On March 17 last year, a Friday, violence erupted in South Beach amid both St. Patrick’s Day festivities and spring break partying, leaving one person dead and another injured, according to authorities. Four firearms were recovered, police said.

Later that same weekend, Miami Beach police said, another person was fatally shot and another injured, prompting city officials to issue a state of emergency and a midnight curfew.

In 2022, the City of Miami Beach similarly imposed a midnight curfew after two spring break shootings left five people injured on Ocean Drive.

“We’re a very small city. The biggest issue for spring break is simple capacity. We are bursting at the seam,” Jones said. “In order to control that you have to mitigate the amount of people coming here during spring break. That’s why … we’re breaking up with spring break. We hope it’s an amicable separation. We want people to have a good time. We really don’t want them not to play by our rules.”

Nearly half of the people arrested during spring break each year are from South Florida, said Jones, who joined the police department in 1996 and rose through the ranks.

Asked about criticism in some quarters that the spring break crackdown unfairly targeted Black Floridians, the city’s first Black police chief said: “As a Black man, I’m hypersensitive to that.”

“As a teenager … my dad discouraged me from coming to Miami Beach because of the impression that Black young men weren’t treated well here,” he said. “We’re in the business of policing behavior, not race or ethnicity.”

‘Never mind, we shouldn’t go there’

The City of Miami Beach sits on a small barrier island between Biscayne Bay and the Atlantic Ocean. Much of the spring break revelry happens along 10 sun-splashed blocks of art deco hotels, trendy restaurants and nightspots on Ocean Drive.

Katie Ryan, a spring breaker from Connecticut, arrived in Miami Beach with friends on Monday. She was sunbathing on a quiet stretch of beach the other day. The area seemed tame, she said, compared to previous “crazy” spring break stays in Fort Lauderdale, about 35 miles north.

“I saw the videos before coming here about how crazy it was going to be, so maybe people were like, ‘Never mind, we shouldn’t go there,’” Ryan said.

Her friend, Avery Caimes, marveled at how tranquil the beach seemed just a day before the usually busy second weekend of spring break. “There is plenty of space. It’s not loud,” she said.

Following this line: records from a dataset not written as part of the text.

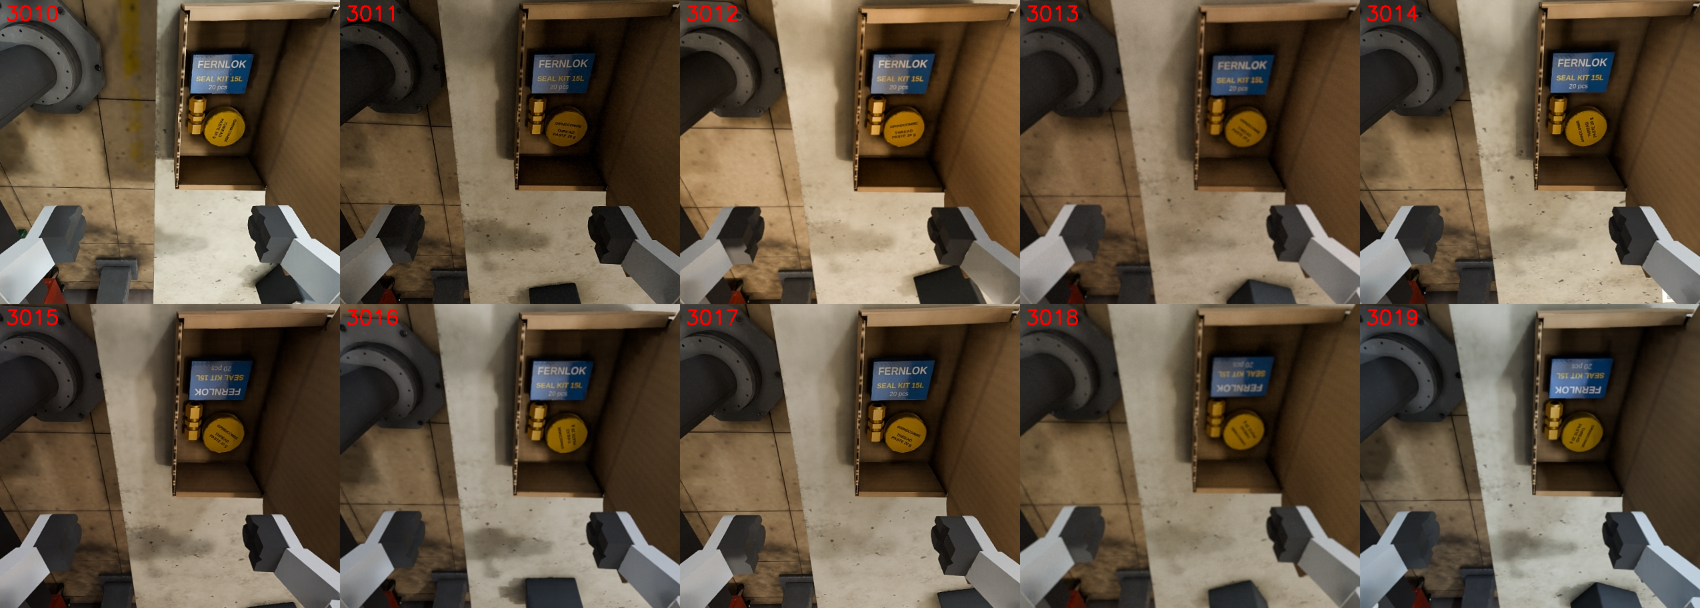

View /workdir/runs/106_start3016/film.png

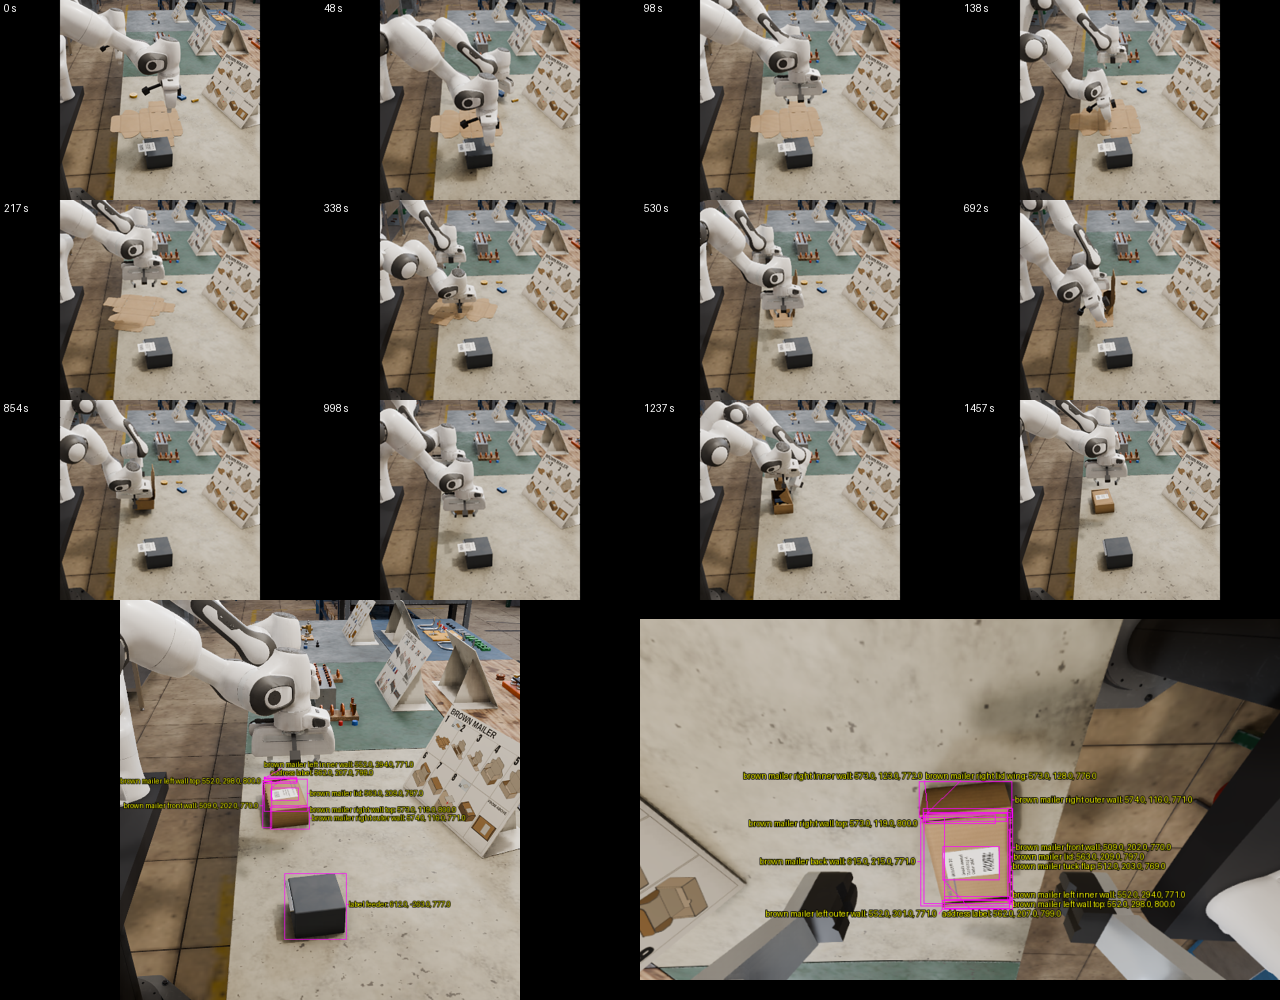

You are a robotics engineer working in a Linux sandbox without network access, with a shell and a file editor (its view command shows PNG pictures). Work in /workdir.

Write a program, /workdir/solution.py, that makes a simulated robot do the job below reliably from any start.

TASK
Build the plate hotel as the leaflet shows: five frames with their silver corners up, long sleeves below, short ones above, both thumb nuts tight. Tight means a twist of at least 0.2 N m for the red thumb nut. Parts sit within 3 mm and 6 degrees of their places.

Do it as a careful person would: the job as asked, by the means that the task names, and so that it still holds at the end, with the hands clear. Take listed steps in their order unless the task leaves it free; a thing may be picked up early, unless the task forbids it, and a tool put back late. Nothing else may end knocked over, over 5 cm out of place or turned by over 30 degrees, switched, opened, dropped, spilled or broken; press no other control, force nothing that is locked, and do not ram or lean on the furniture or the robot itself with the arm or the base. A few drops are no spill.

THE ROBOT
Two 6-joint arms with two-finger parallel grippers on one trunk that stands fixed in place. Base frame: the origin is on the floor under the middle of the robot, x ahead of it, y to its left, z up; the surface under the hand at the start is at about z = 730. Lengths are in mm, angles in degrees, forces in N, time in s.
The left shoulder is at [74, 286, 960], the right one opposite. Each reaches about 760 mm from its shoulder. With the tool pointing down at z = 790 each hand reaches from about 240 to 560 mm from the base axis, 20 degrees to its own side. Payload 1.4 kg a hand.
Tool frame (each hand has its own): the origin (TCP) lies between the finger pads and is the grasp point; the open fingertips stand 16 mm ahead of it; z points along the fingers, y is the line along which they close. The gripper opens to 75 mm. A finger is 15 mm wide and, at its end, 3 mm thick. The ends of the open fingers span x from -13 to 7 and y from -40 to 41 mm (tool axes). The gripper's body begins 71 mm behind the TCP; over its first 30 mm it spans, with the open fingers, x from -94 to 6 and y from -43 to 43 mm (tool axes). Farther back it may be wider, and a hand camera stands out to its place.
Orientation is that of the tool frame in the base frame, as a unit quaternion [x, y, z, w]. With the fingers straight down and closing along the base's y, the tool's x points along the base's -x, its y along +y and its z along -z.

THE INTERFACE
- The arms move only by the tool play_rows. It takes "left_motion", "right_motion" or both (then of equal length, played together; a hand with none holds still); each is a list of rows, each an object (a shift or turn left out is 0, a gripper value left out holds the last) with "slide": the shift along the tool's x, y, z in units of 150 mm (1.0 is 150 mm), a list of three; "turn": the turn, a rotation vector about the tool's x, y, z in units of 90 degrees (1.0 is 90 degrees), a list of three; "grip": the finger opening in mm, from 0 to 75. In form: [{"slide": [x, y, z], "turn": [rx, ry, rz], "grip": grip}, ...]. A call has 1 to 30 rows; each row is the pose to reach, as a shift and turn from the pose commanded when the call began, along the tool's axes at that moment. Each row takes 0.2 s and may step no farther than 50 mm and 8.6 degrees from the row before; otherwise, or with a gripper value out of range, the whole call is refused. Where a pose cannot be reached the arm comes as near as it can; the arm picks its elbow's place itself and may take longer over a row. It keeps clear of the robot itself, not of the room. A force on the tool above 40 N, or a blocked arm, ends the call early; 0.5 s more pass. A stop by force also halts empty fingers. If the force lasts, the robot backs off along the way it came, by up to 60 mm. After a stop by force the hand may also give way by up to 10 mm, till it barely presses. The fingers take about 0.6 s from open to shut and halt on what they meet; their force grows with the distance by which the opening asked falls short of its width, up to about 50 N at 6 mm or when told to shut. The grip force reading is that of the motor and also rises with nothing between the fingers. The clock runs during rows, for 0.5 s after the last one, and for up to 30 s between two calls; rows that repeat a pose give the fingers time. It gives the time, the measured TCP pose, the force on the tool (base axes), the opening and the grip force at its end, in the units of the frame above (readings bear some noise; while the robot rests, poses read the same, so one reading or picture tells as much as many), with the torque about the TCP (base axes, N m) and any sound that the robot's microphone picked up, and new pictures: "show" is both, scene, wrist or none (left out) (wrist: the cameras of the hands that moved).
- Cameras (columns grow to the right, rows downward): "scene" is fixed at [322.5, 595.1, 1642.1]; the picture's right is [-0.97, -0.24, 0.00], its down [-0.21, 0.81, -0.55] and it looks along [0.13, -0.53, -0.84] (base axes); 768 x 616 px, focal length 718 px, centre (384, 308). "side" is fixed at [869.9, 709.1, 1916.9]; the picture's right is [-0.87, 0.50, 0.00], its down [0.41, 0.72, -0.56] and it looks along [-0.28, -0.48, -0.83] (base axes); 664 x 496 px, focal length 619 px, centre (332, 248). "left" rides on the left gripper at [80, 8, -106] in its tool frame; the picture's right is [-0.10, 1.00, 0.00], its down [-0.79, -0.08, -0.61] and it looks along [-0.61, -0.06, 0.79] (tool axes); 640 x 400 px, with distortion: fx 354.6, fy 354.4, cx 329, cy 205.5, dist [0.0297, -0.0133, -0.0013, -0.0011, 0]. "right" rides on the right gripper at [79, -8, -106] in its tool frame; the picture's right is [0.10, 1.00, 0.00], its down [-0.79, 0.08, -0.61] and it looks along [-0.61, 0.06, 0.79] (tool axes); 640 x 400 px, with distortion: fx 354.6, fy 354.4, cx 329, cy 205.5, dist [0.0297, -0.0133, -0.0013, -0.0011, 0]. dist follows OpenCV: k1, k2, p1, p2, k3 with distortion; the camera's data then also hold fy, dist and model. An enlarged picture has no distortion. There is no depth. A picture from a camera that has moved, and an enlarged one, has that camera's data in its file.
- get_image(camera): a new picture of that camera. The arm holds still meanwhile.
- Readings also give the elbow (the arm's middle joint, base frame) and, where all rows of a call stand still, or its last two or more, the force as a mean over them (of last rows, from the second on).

Mark Evenson, a spring breaker from Minnesota, said he had “mixed feelings” about the efforts to tone down the partying.

“I’m here enjoying kind of what they are trying to stop from happening, but I understand why they’re doing it,” he said of local authorities. “For the most part, I think everyone here is just trying to have some fun.”

Outside Mango’s, Wallack said sidewalk seating on his stretch of Ocean Drive will be shut down on weekends under the spring break restrictions – meaning about a 30% cut in profits for businesses with cafes.

“If they curfew and we have no nightclub … what are we left with? A whole lot of salaries and a kitchen,” he said. “If it’s anything like it’s been the last few years, it’s very, very bad for business.”